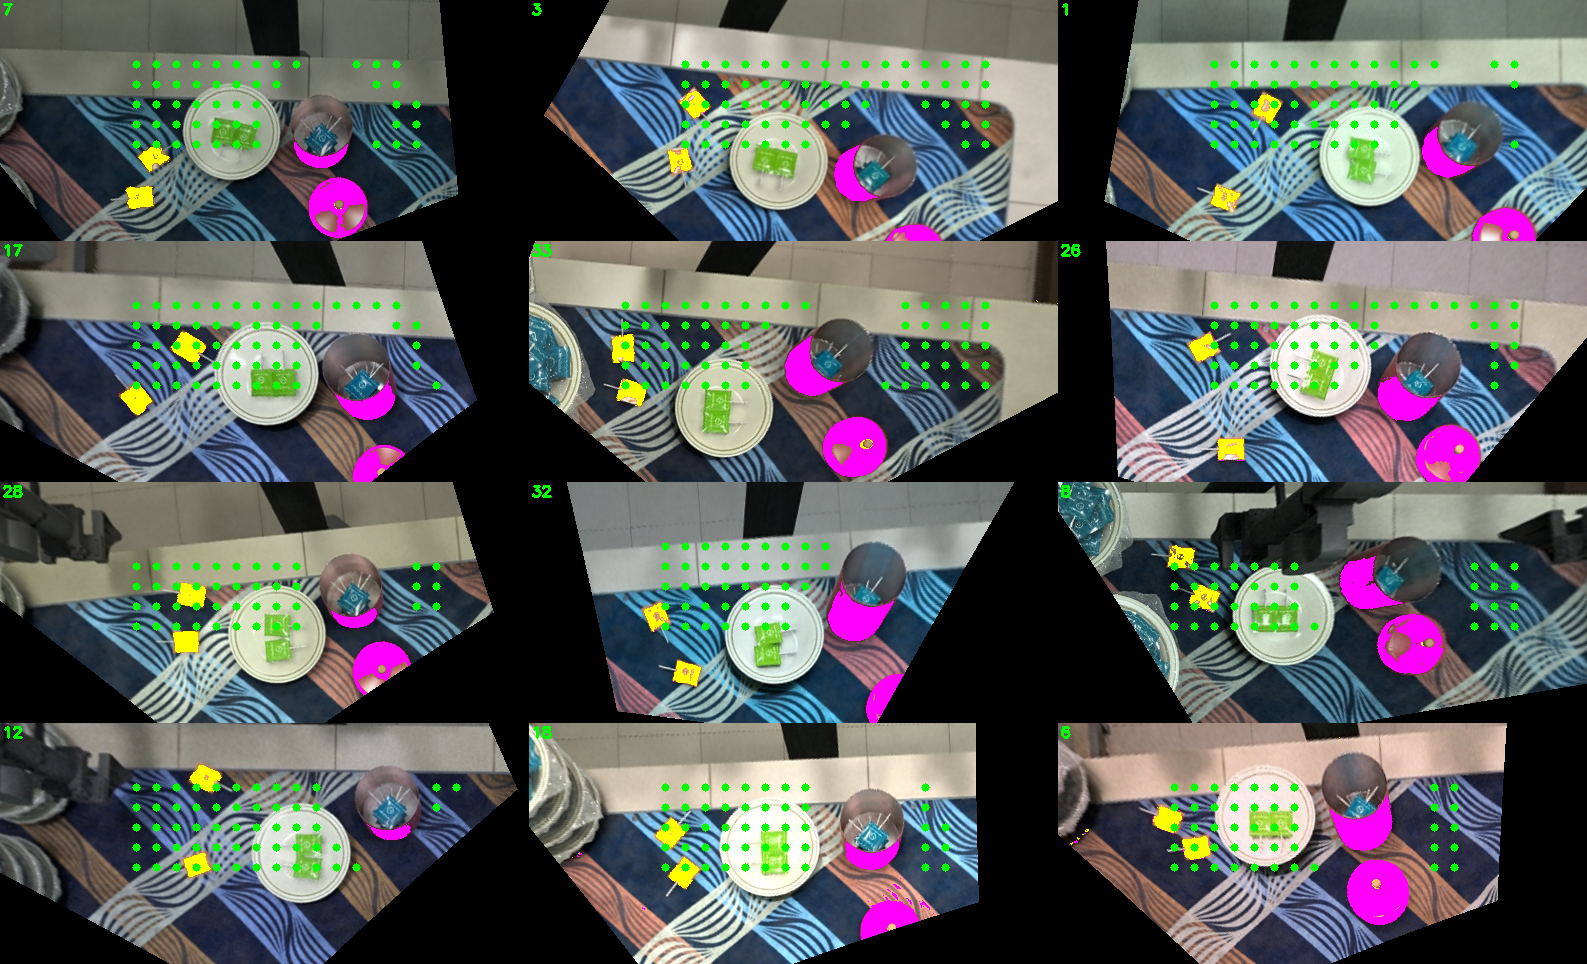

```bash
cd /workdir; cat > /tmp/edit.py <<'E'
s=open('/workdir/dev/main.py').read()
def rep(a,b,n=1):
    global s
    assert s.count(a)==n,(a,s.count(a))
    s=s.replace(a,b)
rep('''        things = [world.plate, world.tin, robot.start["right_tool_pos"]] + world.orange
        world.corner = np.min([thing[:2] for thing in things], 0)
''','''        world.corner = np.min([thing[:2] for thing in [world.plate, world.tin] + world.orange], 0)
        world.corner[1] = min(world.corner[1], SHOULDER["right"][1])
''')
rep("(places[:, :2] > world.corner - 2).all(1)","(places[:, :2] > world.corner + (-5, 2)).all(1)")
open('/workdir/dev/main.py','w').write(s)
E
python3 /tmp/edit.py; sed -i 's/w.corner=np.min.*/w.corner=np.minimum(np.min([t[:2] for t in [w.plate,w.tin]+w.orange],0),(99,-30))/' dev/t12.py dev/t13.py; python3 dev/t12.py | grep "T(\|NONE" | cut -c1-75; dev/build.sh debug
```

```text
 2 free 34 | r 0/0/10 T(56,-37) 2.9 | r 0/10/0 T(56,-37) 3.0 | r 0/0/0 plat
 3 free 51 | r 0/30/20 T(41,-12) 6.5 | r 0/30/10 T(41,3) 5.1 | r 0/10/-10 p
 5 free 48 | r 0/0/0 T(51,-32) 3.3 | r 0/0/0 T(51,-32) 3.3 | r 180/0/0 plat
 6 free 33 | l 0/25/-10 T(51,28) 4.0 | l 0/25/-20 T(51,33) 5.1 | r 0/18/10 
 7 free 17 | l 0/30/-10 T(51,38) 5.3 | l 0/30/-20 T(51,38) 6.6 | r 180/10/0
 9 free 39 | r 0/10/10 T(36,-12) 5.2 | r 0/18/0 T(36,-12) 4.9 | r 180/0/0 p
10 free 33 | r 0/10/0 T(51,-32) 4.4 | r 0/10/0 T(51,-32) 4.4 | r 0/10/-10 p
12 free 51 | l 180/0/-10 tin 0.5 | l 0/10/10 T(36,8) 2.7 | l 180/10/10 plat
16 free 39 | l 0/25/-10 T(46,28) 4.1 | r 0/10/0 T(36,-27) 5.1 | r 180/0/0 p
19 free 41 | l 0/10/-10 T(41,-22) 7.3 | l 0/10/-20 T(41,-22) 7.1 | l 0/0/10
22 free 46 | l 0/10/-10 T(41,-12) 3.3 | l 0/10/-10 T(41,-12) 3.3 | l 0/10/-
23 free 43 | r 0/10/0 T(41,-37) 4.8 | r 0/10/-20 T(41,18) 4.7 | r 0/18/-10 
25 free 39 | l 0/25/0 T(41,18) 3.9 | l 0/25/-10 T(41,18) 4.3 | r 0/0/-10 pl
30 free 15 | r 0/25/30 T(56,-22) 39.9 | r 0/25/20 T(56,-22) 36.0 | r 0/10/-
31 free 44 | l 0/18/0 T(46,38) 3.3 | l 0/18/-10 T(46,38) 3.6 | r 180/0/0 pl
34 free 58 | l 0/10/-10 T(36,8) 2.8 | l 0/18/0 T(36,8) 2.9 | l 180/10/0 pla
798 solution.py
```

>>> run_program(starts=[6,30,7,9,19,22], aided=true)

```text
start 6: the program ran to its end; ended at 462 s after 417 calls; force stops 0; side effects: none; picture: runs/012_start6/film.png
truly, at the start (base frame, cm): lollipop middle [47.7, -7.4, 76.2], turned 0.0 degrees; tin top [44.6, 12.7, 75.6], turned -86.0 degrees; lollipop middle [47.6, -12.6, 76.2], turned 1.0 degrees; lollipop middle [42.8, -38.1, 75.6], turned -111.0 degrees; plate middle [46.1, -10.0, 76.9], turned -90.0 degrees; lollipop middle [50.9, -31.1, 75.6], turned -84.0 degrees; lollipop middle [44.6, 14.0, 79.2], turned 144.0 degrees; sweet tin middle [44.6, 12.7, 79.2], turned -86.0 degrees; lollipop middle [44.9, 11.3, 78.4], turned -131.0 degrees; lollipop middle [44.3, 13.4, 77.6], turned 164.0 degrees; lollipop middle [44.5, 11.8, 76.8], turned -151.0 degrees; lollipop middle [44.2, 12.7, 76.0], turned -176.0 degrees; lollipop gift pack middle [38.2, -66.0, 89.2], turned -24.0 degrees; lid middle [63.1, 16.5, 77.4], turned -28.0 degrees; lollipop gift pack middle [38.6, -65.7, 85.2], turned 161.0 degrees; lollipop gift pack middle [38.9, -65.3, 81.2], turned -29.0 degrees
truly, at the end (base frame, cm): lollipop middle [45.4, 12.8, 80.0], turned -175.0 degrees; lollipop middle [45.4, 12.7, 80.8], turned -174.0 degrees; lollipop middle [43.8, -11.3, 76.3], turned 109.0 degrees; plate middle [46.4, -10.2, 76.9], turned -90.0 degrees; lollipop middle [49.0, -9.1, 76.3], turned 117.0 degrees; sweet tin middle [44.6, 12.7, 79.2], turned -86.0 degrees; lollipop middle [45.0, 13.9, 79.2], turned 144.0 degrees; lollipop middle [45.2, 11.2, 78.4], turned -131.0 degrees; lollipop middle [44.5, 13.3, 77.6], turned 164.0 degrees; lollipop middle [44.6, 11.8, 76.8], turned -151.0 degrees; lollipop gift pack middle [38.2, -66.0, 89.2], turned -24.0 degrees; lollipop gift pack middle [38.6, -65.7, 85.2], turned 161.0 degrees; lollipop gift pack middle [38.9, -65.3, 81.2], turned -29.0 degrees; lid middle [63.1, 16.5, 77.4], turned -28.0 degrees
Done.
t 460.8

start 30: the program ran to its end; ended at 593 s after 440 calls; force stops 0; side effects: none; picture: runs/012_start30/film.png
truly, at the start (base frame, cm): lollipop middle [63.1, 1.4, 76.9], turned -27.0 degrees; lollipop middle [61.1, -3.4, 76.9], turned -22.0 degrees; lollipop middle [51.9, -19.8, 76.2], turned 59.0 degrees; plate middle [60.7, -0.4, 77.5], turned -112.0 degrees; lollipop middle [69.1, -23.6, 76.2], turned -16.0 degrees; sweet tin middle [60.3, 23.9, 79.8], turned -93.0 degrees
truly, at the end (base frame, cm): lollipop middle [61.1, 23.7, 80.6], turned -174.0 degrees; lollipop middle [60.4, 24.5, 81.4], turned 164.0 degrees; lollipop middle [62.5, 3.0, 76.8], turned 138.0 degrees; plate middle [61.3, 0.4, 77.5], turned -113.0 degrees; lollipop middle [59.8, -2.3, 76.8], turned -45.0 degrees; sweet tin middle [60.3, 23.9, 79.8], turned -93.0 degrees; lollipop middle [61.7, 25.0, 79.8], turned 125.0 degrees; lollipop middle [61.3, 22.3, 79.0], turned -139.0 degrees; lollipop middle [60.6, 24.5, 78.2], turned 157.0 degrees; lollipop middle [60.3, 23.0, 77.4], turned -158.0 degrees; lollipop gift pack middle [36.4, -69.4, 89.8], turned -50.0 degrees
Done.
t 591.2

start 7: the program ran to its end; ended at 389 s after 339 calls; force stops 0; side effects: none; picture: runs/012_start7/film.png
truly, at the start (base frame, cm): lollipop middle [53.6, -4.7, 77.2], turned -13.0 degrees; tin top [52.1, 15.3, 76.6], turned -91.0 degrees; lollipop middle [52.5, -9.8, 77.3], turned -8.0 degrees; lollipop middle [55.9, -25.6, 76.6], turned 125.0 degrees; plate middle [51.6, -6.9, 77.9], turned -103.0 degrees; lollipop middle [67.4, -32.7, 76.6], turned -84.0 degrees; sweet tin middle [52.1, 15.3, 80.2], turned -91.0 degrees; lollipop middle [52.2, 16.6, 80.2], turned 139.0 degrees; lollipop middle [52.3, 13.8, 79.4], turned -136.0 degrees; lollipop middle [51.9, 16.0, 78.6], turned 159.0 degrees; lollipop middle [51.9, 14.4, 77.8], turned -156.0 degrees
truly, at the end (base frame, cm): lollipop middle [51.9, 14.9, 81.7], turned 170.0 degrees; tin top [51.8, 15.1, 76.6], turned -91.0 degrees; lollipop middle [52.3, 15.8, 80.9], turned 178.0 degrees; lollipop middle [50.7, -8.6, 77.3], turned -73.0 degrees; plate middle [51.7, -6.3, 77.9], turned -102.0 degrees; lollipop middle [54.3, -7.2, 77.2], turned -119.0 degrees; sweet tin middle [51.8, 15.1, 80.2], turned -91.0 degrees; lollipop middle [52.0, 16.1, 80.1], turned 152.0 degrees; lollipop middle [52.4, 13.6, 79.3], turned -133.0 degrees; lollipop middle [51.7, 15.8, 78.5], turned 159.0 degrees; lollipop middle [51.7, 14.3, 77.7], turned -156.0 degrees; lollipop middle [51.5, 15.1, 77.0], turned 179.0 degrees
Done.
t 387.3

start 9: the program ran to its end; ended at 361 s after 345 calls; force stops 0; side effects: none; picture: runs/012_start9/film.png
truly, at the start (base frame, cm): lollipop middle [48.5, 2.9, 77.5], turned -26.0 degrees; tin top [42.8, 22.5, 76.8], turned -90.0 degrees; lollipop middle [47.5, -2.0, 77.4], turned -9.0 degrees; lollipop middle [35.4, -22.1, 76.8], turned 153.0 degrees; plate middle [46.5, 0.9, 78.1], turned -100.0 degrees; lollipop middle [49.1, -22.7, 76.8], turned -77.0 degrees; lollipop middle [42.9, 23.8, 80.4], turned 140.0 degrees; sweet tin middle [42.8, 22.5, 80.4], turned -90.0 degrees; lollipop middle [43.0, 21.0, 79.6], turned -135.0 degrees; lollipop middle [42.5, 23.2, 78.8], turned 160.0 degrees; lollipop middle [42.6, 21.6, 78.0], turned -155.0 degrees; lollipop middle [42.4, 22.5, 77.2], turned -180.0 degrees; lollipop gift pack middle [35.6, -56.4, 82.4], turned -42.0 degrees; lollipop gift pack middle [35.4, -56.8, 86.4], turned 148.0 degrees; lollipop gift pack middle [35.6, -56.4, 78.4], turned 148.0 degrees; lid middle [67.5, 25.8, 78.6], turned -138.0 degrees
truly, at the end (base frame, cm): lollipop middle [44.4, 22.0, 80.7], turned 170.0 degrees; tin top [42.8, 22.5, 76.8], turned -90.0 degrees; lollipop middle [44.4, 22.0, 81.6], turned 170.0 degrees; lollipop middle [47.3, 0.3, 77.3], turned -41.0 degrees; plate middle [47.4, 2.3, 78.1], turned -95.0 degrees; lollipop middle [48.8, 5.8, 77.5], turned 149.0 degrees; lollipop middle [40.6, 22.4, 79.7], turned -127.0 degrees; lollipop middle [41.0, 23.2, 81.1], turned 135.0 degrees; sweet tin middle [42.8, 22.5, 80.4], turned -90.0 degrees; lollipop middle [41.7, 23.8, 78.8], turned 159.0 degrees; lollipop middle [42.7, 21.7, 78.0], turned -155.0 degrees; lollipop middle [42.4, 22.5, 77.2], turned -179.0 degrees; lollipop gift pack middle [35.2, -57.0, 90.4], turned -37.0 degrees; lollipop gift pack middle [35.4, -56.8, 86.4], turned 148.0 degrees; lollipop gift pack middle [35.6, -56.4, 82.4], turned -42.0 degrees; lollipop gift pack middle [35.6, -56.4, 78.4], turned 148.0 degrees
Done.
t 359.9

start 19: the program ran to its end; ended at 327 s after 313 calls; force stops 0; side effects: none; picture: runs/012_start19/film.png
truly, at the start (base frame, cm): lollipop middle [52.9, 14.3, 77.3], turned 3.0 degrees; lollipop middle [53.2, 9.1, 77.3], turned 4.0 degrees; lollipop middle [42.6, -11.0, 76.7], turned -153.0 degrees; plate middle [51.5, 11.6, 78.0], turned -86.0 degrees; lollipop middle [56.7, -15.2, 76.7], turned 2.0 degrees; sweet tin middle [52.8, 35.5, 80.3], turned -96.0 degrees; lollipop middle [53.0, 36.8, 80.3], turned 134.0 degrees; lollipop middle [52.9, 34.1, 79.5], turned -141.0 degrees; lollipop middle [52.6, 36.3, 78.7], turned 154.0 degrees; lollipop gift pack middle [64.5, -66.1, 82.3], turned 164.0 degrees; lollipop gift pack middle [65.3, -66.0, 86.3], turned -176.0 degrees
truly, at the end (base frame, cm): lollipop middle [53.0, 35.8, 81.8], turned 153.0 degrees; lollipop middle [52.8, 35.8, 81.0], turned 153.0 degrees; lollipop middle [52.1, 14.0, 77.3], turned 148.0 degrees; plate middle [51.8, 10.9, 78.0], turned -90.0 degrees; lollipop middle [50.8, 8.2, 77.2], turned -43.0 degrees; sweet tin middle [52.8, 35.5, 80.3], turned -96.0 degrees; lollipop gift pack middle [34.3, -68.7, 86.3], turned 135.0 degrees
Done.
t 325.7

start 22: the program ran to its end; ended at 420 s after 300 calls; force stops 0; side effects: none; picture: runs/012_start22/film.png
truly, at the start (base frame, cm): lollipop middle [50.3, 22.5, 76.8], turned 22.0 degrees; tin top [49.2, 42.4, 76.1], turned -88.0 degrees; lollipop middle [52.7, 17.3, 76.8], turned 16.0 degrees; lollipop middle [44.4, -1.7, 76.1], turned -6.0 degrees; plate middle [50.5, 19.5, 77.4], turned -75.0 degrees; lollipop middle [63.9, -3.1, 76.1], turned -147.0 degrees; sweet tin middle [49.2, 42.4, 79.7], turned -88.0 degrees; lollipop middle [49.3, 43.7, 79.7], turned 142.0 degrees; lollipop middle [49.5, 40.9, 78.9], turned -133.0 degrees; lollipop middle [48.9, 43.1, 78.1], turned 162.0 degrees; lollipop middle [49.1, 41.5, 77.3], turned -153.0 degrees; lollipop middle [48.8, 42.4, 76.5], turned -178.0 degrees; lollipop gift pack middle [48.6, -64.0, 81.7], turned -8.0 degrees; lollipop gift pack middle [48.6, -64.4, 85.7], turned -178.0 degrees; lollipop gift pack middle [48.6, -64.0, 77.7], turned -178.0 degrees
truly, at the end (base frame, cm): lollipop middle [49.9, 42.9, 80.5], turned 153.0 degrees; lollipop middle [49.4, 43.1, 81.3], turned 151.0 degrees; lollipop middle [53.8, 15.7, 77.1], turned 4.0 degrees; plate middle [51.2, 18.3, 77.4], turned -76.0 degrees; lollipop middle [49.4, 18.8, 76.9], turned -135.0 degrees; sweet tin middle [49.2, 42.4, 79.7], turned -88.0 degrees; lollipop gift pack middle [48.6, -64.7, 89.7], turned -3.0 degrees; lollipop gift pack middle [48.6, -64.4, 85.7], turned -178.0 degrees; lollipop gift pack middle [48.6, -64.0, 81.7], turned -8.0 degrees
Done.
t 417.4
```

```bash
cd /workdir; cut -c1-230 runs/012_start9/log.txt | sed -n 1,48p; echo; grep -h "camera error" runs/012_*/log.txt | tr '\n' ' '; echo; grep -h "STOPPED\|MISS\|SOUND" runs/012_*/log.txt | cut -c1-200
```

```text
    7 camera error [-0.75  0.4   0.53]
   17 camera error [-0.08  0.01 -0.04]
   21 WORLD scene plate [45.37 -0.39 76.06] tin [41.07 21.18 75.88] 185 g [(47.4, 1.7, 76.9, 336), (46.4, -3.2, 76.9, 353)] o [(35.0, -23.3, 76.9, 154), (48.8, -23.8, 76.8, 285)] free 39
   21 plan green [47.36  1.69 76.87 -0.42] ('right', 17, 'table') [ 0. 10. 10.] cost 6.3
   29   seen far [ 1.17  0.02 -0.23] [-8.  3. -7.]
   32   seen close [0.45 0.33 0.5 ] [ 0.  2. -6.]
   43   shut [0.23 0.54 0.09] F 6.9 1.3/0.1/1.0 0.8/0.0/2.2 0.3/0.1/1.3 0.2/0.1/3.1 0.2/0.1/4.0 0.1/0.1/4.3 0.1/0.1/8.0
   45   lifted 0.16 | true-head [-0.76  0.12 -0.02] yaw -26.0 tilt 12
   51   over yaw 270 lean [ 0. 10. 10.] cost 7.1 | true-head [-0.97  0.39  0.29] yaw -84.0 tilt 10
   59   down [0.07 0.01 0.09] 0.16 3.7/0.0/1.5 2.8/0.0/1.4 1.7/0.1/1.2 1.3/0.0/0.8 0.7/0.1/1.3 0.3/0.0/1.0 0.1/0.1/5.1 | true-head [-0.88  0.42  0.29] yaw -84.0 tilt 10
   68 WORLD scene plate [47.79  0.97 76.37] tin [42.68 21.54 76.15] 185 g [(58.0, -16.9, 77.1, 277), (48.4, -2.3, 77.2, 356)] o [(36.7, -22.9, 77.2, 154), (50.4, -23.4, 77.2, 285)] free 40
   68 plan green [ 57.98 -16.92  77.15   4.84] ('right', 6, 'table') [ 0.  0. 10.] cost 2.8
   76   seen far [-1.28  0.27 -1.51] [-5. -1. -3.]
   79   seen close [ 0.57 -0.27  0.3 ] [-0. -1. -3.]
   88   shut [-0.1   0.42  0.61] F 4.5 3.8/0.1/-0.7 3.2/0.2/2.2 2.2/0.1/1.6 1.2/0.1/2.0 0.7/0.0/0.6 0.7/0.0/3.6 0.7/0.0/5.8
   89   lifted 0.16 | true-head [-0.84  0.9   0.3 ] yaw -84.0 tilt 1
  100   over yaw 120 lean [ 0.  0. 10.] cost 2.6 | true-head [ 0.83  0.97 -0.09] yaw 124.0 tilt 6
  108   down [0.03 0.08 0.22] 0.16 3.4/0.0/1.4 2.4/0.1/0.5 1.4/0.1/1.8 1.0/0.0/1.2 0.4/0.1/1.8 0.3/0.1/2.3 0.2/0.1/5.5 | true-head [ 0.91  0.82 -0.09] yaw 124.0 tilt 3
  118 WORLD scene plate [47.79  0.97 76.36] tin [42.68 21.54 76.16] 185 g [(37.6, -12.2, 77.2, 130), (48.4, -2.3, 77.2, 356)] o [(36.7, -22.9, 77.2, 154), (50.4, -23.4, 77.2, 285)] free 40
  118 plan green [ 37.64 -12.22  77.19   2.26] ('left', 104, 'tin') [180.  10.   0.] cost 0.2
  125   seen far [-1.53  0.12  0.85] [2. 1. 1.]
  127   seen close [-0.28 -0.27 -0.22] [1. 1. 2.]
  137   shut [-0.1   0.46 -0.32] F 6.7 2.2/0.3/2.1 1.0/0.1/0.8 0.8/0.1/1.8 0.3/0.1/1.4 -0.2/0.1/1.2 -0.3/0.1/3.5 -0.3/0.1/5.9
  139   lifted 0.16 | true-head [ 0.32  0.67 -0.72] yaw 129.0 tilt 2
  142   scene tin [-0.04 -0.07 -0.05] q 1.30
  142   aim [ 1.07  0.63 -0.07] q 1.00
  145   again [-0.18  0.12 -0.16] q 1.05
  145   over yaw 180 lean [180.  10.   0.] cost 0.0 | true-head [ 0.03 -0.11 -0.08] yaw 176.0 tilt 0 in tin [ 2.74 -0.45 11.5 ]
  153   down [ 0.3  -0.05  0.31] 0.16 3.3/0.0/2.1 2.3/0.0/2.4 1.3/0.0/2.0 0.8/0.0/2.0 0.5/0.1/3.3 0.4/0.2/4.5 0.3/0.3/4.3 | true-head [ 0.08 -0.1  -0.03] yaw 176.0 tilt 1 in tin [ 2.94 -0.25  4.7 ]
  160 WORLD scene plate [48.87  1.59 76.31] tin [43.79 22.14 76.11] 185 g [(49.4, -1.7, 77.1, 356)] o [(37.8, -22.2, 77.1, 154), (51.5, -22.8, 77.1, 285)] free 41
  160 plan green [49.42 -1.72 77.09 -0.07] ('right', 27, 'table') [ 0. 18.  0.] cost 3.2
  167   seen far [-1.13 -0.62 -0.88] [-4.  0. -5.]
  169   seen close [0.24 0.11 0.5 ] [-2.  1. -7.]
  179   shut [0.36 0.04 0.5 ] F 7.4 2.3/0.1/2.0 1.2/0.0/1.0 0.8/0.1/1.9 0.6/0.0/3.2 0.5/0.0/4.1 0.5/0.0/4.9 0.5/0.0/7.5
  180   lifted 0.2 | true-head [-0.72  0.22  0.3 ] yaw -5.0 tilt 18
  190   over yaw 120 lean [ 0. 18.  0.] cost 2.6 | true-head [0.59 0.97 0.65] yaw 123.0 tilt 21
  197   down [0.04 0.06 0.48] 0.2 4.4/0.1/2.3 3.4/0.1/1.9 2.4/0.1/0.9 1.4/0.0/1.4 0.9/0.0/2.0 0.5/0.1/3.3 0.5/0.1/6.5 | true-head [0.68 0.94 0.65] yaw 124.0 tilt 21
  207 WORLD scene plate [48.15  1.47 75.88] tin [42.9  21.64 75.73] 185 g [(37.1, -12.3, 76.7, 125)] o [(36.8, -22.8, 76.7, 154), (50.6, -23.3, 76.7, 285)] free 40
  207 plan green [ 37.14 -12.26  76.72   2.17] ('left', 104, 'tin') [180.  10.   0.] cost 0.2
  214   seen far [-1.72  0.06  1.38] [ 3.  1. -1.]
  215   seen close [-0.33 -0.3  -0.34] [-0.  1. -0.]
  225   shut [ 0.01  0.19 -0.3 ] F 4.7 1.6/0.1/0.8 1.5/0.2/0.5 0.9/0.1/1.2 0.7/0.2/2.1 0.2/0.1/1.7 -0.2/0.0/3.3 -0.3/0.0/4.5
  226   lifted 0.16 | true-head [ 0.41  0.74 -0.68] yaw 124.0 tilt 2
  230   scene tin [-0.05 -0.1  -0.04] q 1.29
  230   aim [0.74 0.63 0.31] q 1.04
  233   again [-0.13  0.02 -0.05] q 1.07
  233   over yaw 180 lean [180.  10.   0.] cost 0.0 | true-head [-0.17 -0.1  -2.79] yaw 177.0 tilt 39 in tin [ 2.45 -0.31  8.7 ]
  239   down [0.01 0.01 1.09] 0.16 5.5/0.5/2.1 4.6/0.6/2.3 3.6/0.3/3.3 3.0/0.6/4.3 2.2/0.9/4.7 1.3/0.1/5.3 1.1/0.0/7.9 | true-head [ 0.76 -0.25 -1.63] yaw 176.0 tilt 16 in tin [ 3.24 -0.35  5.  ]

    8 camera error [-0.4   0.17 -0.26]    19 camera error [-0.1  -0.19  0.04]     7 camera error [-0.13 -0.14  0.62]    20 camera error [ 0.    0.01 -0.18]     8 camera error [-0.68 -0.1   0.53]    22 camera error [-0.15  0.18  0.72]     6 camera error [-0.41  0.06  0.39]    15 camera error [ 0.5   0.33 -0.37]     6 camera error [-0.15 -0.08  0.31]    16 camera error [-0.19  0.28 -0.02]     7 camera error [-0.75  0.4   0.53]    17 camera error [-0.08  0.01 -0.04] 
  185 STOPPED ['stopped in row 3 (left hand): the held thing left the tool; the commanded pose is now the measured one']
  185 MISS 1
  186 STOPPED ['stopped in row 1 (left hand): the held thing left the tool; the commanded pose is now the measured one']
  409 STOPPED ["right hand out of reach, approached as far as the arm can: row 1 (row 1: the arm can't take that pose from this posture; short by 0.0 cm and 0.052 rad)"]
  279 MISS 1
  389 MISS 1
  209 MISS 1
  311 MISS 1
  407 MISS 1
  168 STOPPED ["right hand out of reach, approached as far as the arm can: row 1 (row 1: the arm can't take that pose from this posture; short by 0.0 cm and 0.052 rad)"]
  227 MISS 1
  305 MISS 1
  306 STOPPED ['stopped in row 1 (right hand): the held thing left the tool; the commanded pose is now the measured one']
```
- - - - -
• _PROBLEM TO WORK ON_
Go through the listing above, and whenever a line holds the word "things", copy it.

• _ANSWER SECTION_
rep('''        things = [world.plate, world.tin, robot.start["right_tool_pos"]] + world.orange
        world.corner = np.min([thing[:2] for thing in things], 0)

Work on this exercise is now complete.